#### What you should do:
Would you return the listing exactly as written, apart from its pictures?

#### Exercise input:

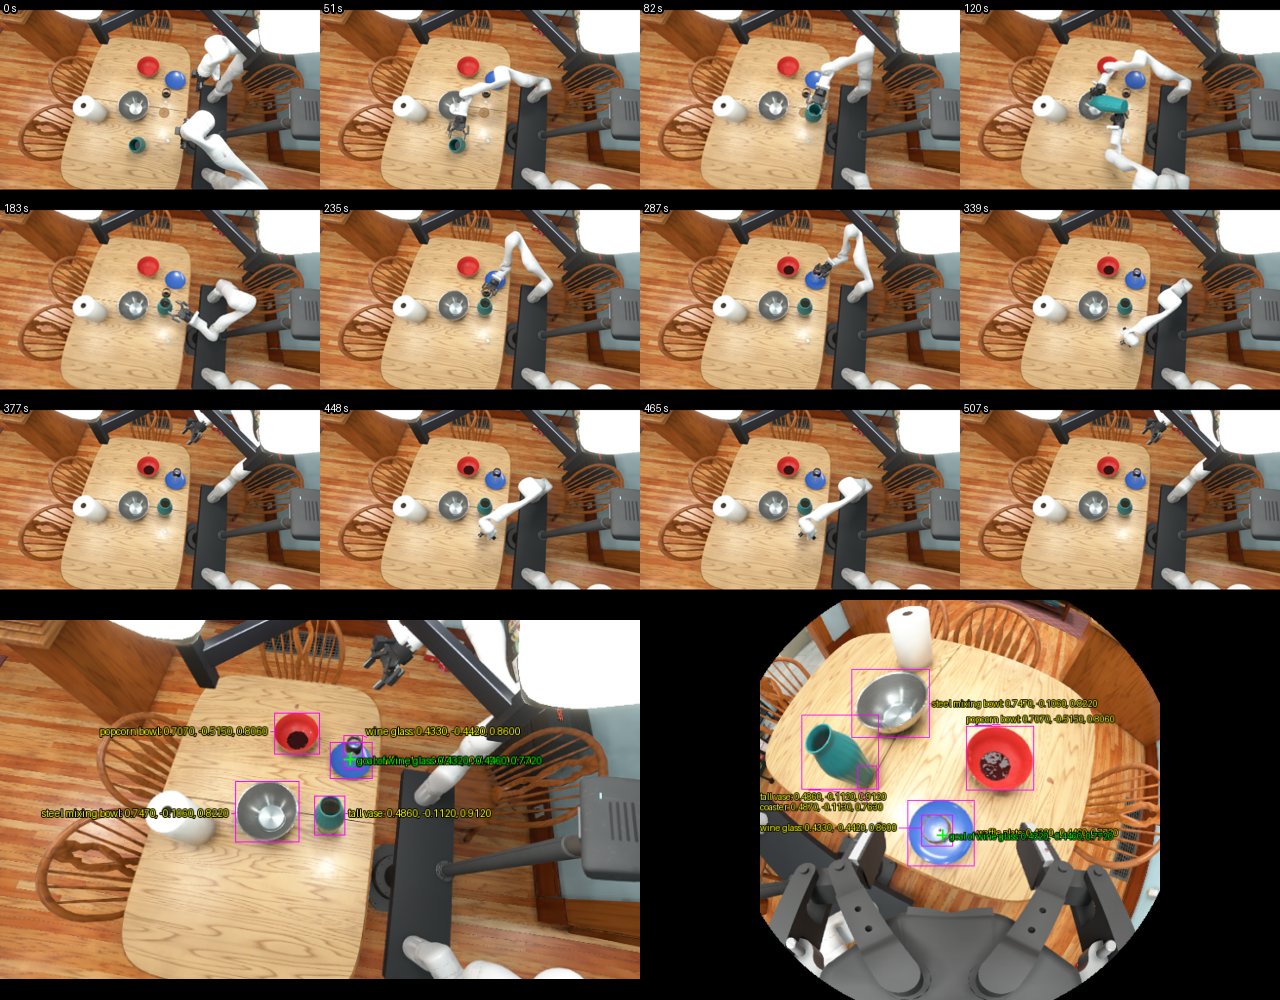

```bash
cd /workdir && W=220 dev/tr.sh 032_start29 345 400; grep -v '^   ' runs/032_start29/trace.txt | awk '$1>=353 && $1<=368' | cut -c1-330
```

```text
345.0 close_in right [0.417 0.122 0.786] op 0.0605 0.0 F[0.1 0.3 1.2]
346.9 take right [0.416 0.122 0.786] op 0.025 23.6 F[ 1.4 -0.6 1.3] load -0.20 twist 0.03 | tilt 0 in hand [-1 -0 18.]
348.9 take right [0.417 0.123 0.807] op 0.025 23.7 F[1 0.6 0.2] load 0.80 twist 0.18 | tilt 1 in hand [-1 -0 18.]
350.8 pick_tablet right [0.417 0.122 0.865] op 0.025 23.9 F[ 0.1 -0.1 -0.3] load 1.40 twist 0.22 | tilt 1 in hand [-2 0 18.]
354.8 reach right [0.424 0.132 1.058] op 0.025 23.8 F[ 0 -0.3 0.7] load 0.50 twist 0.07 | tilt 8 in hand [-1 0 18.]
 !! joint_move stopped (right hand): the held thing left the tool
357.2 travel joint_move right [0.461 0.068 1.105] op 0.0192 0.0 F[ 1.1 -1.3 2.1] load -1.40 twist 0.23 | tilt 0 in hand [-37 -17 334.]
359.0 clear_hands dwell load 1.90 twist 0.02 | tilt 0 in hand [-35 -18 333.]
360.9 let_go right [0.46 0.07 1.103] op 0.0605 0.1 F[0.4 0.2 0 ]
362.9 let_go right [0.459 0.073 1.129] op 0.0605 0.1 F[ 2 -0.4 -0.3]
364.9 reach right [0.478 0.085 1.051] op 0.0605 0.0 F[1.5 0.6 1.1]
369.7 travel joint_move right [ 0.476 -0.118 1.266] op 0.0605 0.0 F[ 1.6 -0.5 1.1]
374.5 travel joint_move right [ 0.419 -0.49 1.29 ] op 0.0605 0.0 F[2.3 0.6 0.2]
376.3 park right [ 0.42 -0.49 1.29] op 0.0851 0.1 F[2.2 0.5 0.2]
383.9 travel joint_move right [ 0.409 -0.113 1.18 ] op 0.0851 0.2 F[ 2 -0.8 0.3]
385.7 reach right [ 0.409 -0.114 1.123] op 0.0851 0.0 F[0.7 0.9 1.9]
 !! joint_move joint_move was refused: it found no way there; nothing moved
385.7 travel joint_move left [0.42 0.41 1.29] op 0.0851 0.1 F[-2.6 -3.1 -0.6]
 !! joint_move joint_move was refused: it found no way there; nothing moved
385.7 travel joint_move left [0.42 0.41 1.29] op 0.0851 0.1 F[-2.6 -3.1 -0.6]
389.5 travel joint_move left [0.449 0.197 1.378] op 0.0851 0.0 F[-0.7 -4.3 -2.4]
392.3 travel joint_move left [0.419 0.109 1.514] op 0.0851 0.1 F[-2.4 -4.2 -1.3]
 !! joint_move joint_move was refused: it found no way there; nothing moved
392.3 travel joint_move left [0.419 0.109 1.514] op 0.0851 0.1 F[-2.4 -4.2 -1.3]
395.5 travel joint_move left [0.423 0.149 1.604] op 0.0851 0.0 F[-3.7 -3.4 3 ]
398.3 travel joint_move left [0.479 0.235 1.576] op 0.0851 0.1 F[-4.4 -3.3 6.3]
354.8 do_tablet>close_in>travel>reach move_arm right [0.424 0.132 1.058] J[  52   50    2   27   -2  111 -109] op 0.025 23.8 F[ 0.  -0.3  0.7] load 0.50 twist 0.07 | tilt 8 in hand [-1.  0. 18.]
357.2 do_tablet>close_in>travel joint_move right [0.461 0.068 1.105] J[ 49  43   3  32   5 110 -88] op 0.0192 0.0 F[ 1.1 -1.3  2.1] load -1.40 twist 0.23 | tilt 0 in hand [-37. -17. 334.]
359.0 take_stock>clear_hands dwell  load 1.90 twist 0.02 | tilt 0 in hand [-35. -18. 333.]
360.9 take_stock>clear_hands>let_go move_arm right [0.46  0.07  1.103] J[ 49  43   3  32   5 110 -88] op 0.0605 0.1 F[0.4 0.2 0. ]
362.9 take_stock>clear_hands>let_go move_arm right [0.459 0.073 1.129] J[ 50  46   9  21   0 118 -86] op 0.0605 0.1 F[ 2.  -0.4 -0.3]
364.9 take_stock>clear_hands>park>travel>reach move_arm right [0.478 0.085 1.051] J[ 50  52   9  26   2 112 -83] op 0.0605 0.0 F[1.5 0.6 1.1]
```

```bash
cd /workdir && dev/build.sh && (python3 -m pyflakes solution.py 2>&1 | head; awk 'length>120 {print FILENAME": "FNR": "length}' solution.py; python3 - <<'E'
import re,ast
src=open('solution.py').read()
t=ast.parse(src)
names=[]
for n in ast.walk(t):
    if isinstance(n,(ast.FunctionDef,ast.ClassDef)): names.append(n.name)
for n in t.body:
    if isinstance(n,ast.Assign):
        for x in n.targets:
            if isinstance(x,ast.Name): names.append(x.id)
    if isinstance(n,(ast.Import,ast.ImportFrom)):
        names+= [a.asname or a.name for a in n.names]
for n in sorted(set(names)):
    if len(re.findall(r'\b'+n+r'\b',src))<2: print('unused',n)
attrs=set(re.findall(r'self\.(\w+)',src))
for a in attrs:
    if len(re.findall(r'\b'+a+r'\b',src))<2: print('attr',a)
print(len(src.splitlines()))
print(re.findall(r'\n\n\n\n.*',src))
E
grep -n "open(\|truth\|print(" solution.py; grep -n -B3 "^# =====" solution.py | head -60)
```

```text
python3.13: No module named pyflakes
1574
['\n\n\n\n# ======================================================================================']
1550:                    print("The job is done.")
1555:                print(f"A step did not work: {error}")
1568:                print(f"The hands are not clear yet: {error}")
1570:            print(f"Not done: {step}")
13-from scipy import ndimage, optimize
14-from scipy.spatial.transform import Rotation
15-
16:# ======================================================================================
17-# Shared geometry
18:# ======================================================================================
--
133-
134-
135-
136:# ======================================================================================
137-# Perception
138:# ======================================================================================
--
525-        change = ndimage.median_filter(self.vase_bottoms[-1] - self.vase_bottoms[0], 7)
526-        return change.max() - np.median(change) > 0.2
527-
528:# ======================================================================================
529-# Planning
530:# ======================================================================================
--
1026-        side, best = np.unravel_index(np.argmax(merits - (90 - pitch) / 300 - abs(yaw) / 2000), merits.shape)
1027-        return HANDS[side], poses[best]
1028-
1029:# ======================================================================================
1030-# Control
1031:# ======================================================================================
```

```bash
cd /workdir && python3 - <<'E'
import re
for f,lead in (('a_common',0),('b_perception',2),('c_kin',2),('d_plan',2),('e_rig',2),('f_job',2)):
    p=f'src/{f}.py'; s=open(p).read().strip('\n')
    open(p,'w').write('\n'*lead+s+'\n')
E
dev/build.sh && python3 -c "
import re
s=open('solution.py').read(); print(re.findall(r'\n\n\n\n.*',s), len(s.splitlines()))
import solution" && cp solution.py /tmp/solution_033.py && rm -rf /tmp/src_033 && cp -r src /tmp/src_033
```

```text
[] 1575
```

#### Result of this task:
```bash
cd /workdir && W=220 dev/tr.sh 032_start29 345 400; grep -v '^   ' runs/032_start29/trace.txt | awk '$1>=353 && $1<=368' | cut -c1-330
```

```text
345.0 close_in right [0.417 0.122 0.786] op 0.0605 0.0 F[0.1 0.3 1.2]
346.9 take right [0.416 0.122 0.786] op 0.025 23.6 F[ 1.4 -0.6 1.3] load -0.20 twist 0.03 | tilt 0 in hand [-1 -0 18.]
348.9 take right [0.417 0.123 0.807] op 0.025 23.7 F[1 0.6 0.2] load 0.80 twist 0.18 | tilt 1 in hand [-1 -0 18.]
350.8 pick_tablet right [0.417 0.122 0.865] op 0.025 23.9 F[ 0.1 -0.1 -0.3] load 1.40 twist 0.22 | tilt 1 in hand [-2 0 18.]
354.8 reach right [0.424 0.132 1.058] op 0.025 23.8 F[ 0 -0.3 0.7] load 0.50 twist 0.07 | tilt 8 in hand [-1 0 18.]
 !! joint_move stopped (right hand): the held thing left the tool
357.2 travel joint_move right [0.461 0.068 1.105] op 0.0192 0.0 F[ 1.1 -1.3 2.1] load -1.40 twist 0.23 | tilt 0 in hand [-37 -17 334.]
359.0 clear_hands dwell load 1.90 twist 0.02 | tilt 0 in hand [-35 -18 333.]
360.9 let_go right [0.46 0.07 1.103] op 0.0605 0.1 F[0.4 0.2 0 ]
362.9 let_go right [0.459 0.073 1.129] op 0.0605 0.1 F[ 2 -0.4 -0.3]
364.9 reach right [0.478 0.085 1.051] op 0.0605 0.0 F[1.5 0.6 1.1]
369.7 travel joint_move right [ 0.476 -0.118 1.266] op 0.0605 0.0 F[ 1.6 -0.5 1.1]
374.5 travel joint_move right [ 0.419 -0.49 1.29 ] op 0.0605 0.0 F[2.3 0.6 0.2]
376.3 park right [ 0.42 -0.49 1.29] op 0.0851 0.1 F[2.2 0.5 0.2]
383.9 travel joint_move right [ 0.409 -0.113 1.18 ] op 0.0851 0.2 F[ 2 -0.8 0.3]
385.7 reach right [ 0.409 -0.114 1.123] op 0.0851 0.0 F[0.7 0.9 1.9]
 !! joint_move joint_move was refused: it found no way there; nothing moved
385.7 travel joint_move left [0.42 0.41 1.29] op 0.0851 0.1 F[-2.6 -3.1 -0.6]
 !! joint_move joint_move was refused: it found no way there; nothing moved
385.7 travel joint_move left [0.42 0.41 1.29] op 0.0851 0.1 F[-2.6 -3.1 -0.6]
389.5 travel joint_move left [0.449 0.197 1.378] op 0.0851 0.0 F[-0.7 -4.3 -2.4]
392.3 travel joint_move left [0.419 0.109 1.514] op 0.0851 0.1 F[-2.4 -4.2 -1.3]
 !! joint_move joint_move was refused: it found no way there; nothing moved
392.3 travel joint_move left [0.419 0.109 1.514] op 0.0851 0.1 F[-2.4 -4.2 -1.3]
395.5 travel joint_move left [0.423 0.149 1.604] op 0.0851 0.0 F[-3.7 -3.4 3 ]
398.3 travel joint_move left [0.479 0.235 1.576] op 0.0851 0.1 F[-4.4 -3.3 6.3]
354.8 do_tablet>close_in>travel>reach move_arm right [0.424 0.132 1.058] J[  52   50    2   27   -2  111 -109] op 0.025 23.8 F[ 0.  -0.3  0.7] load 0.50 twist 0.07 | tilt 8 in hand [-1.  0. 18.]
357.2 do_tablet>close_in>travel joint_move right [0.461 0.068 1.105] J[ 49  43   3  32   5 110 -88] op 0.0192 0.0 F[ 1.1 -1.3  2.1] load -1.40 twist 0.23 | tilt 0 in hand [-37. -17. 334.]
359.0 take_stock>clear_hands dwell  load 1.90 twist 0.02 | tilt 0 in hand [-35. -18. 333.]
360.9 take_stock>clear_hands>let_go move_arm right [0.46  0.07  1.103] J[ 49  43   3  32   5 110 -88] op 0.0605 0.1 F[0.4 0.2 0. ]
362.9 take_stock>clear_hands>let_go move_arm right [0.459 0.073 1.129] J[ 50  46   9  21   0 118 -86] op 0.0605 0.1 F[ 2.  -0.4 -0.3]
364.9 take_stock>clear_hands>park>travel>reach move_arm right [0.478 0.085 1.051] J[ 50  52   9  26   2 112 -83] op 0.0605 0.0 F[1.5 0.6 1.1]
```

```bash
cd /workdir && dev/build.sh && (python3 -m pyflakes solution.py 2>&1 | head; awk 'length>120 {print FILENAME": "FNR": "length}' solution.py; python3 - <<'E'
import re,ast
src=open('solution.py').read()
t=ast.parse(src)
names=[]
for n in ast.walk(t):
    if isinstance(n,(ast.FunctionDef,ast.ClassDef)): names.append(n.name)
for n in t.body:
    if isinstance(n,ast.Assign):
        for x in n.targets:
            if isinstance(x,ast.Name): names.append(x.id)
    if isinstance(n,(ast.Import,ast.ImportFrom)):
        names+= [a.asname or a.name for a in n.names]
for n in sorted(set(names)):
    if len(re.findall(r'\b'+n+r'\b',src))<2: print('unused',n)
attrs=set(re.findall(r'self\.(\w+)',src))
for a in attrs:
    if len(re.findall(r'\b'+a+r'\b',src))<2: print('attr',a)
print(len(src.splitlines()))
print(re.findall(r'\n\n\n\n.*',src))
E
grep -n "open(\|truth\|print(" solution.py; grep -n -B3 "^# =====" solution.py | head -60)
```

```text
python3.13: No module named pyflakes
1574
['\n\n\n\n# ======================================================================================']
1550:                    print("The job is done.")
1555:                print(f"A step did not work: {error}")
1568:                print(f"The hands are not clear yet: {error}")
1570:            print(f"Not done: {step}")
13-from scipy import ndimage, optimize
14-from scipy.spatial.transform import Rotation
15-
16:# ======================================================================================
17-# Shared geometry
18:# ======================================================================================
--
133-
134-
135-
136:# ======================================================================================
137-# Perception
138:# ======================================================================================
--
525-        change = ndimage.median_filter(self.vase_bottoms[-1] - self.vase_bottoms[0], 7)
526-        return change.max() - np.median(change) > 0.2
527-
528:# ======================================================================================
529-# Planning
530:# ======================================================================================
--
1026-        side, best = np.unravel_index(np.argmax(merits - (90 - pitch) / 300 - abs(yaw) / 2000), merits.shape)
1027-        return HANDS[side], poses[best]
1028-
1029:# ======================================================================================
1030-# Control
1031:# ======================================================================================
```

```bash
cd /workdir && python3 - <<'E'
import re
for f,lead in (('a_common',0),('b_perception',2),('c_kin',2),('d_plan',2),('e_rig',2),('f_job',2)):
    p=f'src/{f}.py'; s=open(p).read().strip('\n')
    open(p,'w').write('\n'*lead+s+'\n')
E
dev/build.sh && python3 -c "
import re
s=open('solution.py').read(); print(re.findall(r'\n\n\n\n.*',s), len(s.splitlines()))
import solution" && cp solution.py /tmp/solution_033.py && rm -rf /tmp/src_033 && cp -r src /tmp/src_033
```

```text
[] 1575
```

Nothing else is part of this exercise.